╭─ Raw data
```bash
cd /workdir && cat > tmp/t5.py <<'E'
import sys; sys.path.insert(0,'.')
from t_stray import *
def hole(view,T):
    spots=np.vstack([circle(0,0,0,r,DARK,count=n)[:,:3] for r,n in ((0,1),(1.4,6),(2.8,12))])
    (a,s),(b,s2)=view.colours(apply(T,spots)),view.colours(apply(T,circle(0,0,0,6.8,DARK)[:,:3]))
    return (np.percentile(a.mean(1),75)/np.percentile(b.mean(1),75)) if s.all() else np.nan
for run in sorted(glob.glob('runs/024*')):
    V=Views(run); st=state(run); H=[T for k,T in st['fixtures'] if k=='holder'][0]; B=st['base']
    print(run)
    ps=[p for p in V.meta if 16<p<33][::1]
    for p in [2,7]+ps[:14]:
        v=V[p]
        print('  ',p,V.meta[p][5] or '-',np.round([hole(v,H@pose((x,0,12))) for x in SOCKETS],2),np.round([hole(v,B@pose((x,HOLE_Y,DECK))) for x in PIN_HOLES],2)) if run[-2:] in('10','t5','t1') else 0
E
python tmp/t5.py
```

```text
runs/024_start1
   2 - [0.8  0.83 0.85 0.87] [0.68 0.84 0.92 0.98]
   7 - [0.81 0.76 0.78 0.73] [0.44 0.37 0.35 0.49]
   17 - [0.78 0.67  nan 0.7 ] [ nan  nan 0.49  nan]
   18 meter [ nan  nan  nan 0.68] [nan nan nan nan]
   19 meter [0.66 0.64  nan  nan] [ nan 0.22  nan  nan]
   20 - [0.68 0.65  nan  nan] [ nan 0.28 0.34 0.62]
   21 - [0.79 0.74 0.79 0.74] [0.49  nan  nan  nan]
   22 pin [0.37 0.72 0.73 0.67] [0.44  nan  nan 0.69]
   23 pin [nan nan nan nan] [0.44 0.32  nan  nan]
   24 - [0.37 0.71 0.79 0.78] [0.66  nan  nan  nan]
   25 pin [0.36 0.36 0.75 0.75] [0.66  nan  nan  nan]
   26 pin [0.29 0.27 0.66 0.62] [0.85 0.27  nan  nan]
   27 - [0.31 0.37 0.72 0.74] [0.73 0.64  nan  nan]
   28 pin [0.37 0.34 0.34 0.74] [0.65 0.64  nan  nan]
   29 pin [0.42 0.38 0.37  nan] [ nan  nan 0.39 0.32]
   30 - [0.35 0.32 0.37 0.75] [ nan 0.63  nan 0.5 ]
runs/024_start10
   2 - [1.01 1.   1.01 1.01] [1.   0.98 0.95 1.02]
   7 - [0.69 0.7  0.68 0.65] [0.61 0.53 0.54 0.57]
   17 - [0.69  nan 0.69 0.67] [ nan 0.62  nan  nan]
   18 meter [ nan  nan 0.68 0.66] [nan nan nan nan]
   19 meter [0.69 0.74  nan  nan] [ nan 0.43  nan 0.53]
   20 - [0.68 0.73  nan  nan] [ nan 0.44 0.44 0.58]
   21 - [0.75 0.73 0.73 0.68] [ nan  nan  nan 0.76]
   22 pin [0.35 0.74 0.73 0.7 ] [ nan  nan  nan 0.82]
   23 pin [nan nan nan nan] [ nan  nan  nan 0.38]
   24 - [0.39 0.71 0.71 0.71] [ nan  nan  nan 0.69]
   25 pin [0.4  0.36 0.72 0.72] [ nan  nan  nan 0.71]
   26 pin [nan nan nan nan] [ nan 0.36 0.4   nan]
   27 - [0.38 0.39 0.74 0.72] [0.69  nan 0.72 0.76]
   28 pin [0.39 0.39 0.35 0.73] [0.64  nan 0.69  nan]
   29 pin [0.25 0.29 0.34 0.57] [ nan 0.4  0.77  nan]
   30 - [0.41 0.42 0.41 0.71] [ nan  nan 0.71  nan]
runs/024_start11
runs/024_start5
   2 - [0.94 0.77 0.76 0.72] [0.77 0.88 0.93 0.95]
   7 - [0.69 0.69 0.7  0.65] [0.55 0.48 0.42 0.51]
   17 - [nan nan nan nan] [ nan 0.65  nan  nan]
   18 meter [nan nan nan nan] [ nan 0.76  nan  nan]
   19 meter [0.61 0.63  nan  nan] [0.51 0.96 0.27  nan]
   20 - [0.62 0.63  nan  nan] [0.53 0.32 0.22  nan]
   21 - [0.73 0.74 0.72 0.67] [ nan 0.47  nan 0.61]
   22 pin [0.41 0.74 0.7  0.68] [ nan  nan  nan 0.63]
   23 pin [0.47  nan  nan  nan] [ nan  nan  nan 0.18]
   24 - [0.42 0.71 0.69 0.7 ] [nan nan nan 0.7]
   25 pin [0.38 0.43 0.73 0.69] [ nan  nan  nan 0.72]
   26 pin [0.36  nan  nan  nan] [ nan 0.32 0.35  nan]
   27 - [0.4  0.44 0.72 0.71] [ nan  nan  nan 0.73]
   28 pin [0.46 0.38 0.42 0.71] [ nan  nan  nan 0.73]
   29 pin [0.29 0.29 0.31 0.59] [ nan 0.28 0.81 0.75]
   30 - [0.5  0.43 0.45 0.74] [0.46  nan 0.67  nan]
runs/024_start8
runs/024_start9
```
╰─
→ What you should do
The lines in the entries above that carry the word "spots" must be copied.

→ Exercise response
    spots=np.vstack([circle(0,0,0,r,DARK,count=n)[:,:3] for r,n in ((0,1),(1.4,6),(2.8,12))])
    (a,s),(b,s2)=view.colours(apply(T,spots)),view.colours(apply(T,circle(0,0,0,6.8,DARK)[:,:3]))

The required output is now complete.